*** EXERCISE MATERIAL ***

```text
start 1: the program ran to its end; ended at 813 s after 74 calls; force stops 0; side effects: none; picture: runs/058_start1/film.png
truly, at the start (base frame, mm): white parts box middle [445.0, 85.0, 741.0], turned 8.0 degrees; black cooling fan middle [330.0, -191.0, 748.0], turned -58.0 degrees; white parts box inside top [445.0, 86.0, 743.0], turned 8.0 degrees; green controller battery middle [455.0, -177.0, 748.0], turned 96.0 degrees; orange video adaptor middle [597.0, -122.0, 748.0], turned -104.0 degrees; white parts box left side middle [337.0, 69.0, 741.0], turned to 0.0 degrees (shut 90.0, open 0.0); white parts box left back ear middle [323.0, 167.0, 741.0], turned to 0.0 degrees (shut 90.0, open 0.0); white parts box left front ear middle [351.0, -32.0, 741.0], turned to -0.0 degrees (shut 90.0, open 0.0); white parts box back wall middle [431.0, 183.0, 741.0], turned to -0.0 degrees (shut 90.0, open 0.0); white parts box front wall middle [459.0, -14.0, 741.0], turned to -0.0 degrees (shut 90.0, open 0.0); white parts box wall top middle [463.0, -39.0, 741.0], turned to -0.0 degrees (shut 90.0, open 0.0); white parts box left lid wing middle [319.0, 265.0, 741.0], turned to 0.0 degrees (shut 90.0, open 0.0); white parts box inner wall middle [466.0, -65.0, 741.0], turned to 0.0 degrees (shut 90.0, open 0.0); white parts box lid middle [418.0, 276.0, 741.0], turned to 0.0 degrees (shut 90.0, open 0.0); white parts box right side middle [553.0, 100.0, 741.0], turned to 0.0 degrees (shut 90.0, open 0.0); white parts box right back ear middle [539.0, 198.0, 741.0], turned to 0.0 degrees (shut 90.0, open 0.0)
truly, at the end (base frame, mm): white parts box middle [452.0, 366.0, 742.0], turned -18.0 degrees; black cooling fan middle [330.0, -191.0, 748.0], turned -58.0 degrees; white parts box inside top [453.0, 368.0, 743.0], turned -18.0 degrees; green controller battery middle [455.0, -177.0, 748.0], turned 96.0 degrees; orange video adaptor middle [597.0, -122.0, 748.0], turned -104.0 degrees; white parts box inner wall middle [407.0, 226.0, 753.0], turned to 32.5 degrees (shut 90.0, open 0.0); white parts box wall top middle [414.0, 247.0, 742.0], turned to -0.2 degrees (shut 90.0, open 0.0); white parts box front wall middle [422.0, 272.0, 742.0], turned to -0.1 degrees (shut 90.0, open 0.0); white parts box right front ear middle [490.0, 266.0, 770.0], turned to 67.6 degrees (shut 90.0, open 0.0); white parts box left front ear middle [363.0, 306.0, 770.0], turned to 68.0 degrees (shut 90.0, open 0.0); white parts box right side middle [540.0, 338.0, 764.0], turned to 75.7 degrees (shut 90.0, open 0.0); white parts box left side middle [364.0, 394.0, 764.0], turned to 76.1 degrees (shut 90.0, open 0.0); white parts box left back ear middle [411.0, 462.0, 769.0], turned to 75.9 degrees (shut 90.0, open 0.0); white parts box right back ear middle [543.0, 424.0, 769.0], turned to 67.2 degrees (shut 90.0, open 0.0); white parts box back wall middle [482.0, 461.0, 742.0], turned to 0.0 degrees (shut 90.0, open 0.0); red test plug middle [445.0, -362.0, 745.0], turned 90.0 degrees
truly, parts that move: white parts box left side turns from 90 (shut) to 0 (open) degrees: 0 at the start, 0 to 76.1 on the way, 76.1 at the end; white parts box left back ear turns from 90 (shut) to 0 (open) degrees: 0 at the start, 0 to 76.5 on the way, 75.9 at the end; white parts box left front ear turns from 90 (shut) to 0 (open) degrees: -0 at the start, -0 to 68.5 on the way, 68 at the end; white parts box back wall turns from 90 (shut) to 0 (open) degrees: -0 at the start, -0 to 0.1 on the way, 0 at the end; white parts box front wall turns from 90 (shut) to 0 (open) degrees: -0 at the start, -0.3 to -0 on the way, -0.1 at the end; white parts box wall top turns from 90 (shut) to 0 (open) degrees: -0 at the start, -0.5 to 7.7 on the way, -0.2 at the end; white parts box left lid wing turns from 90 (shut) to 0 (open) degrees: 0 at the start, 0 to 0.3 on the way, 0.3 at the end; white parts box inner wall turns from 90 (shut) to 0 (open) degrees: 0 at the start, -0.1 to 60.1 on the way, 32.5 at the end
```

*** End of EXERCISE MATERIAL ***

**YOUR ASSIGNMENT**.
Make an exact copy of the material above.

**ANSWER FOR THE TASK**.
```text
start 1: the program ran to its end; ended at 813 s after 74 calls; force stops 0; side effects: none; picture: runs/058_start1/film.png
truly, at the start (base frame, mm): white parts box middle [445.0, 85.0, 741.0], turned 8.0 degrees; black cooling fan middle [330.0, -191.0, 748.0], turned -58.0 degrees; white parts box inside top [445.0, 86.0, 743.0], turned 8.0 degrees; green controller battery middle [455.0, -177.0, 748.0], turned 96.0 degrees; orange video adaptor middle [597.0, -122.0, 748.0], turned -104.0 degrees; white parts box left side middle [337.0, 69.0, 741.0], turned to 0.0 degrees (shut 90.0, open 0.0); white parts box left back ear middle [323.0, 167.0, 741.0], turned to 0.0 degrees (shut 90.0, open 0.0); white parts box left front ear middle [351.0, -32.0, 741.0], turned to -0.0 degrees (shut 90.0, open 0.0); white parts box back wall middle [431.0, 183.0, 741.0], turned to -0.0 degrees (shut 90.0, open 0.0); white parts box front wall middle [459.0, -14.0, 741.0], turned to -0.0 degrees (shut 90.0, open 0.0); white parts box wall top middle [463.0, -39.0, 741.0], turned to -0.0 degrees (shut 90.0, open 0.0); white parts box left lid wing middle [319.0, 265.0, 741.0], turned to 0.0 degrees (shut 90.0, open 0.0); white parts box inner wall middle [466.0, -65.0, 741.0], turned to 0.0 degrees (shut 90.0, open 0.0); white parts box lid middle [418.0, 276.0, 741.0], turned to 0.0 degrees (shut 90.0, open 0.0); white parts box right side middle [553.0, 100.0, 741.0], turned to 0.0 degrees (shut 90.0, open 0.0); white parts box right back ear middle [539.0, 198.0, 741.0], turned to 0.0 degrees (shut 90.0, open 0.0)
truly, at the end (base frame, mm): white parts box middle [452.0, 366.0, 742.0], turned -18.0 degrees; black cooling fan middle [330.0, -191.0, 748.0], turned -58.0 degrees; white parts box inside top [453.0, 368.0, 743.0], turned -18.0 degrees; green controller battery middle [455.0, -177.0, 748.0], turned 96.0 degrees; orange video adaptor middle [597.0, -122.0, 748.0], turned -104.0 degrees; white parts box inner wall middle [407.0, 226.0, 753.0], turned to 32.5 degrees (shut 90.0, open 0.0); white parts box wall top middle [414.0, 247.0, 742.0], turned to -0.2 degrees (shut 90.0, open 0.0); white parts box front wall middle [422.0, 272.0, 742.0], turned to -0.1 degrees (shut 90.0, open 0.0); white parts box right front ear middle [490.0, 266.0, 770.0], turned to 67.6 degrees (shut 90.0, open 0.0); white parts box left front ear middle [363.0, 306.0, 770.0], turned to 68.0 degrees (shut 90.0, open 0.0); white parts box right side middle [540.0, 338.0, 764.0], turned to 75.7 degrees (shut 90.0, open 0.0); white parts box left side middle [364.0, 394.0, 764.0], turned to 76.1 degrees (shut 90.0, open 0.0); white parts box left back ear middle [411.0, 462.0, 769.0], turned to 75.9 degrees (shut 90.0, open 0.0); white parts box right back ear middle [543.0, 424.0, 769.0], turned to 67.2 degrees (shut 90.0, open 0.0); white parts box back wall middle [482.0, 461.0, 742.0], turned to 0.0 degrees (shut 90.0, open 0.0); red test plug middle [445.0, -362.0, 745.0], turned 90.0 degrees
truly, parts that move: white parts box left side turns from 90 (shut) to 0 (open) degrees: 0 at the start, 0 to 76.1 on the way, 76.1 at the end; white parts box left back ear turns from 90 (shut) to 0 (open) degrees: 0 at the start, 0 to 76.5 on the way, 75.9 at the end; white parts box left front ear turns from 90 (shut) to 0 (open) degrees: -0 at the start, -0 to 68.5 on the way, 68 at the end; white parts box back wall turns from 90 (shut) to 0 (open) degrees: -0 at the start, -0 to 0.1 on the way, 0 at the end; white parts box front wall turns from 90 (shut) to 0 (open) degrees: -0 at the start, -0.3 to -0 on the way, -0.1 at the end; white parts box wall top turns from 90 (shut) to 0 (open) degrees: -0 at the start, -0.5 to 7.7 on the way, -0.2 at the end; white parts box left lid wing turns from 90 (shut) to 0 (open) degrees: 0 at the start, 0 to 0.3 on the way, 0.3 at the end; white parts box inner wall turns from 90 (shut) to 0 (open) degrees: 0 at the start, -0.1 to 60.1 on the way, 32.5 at the end
```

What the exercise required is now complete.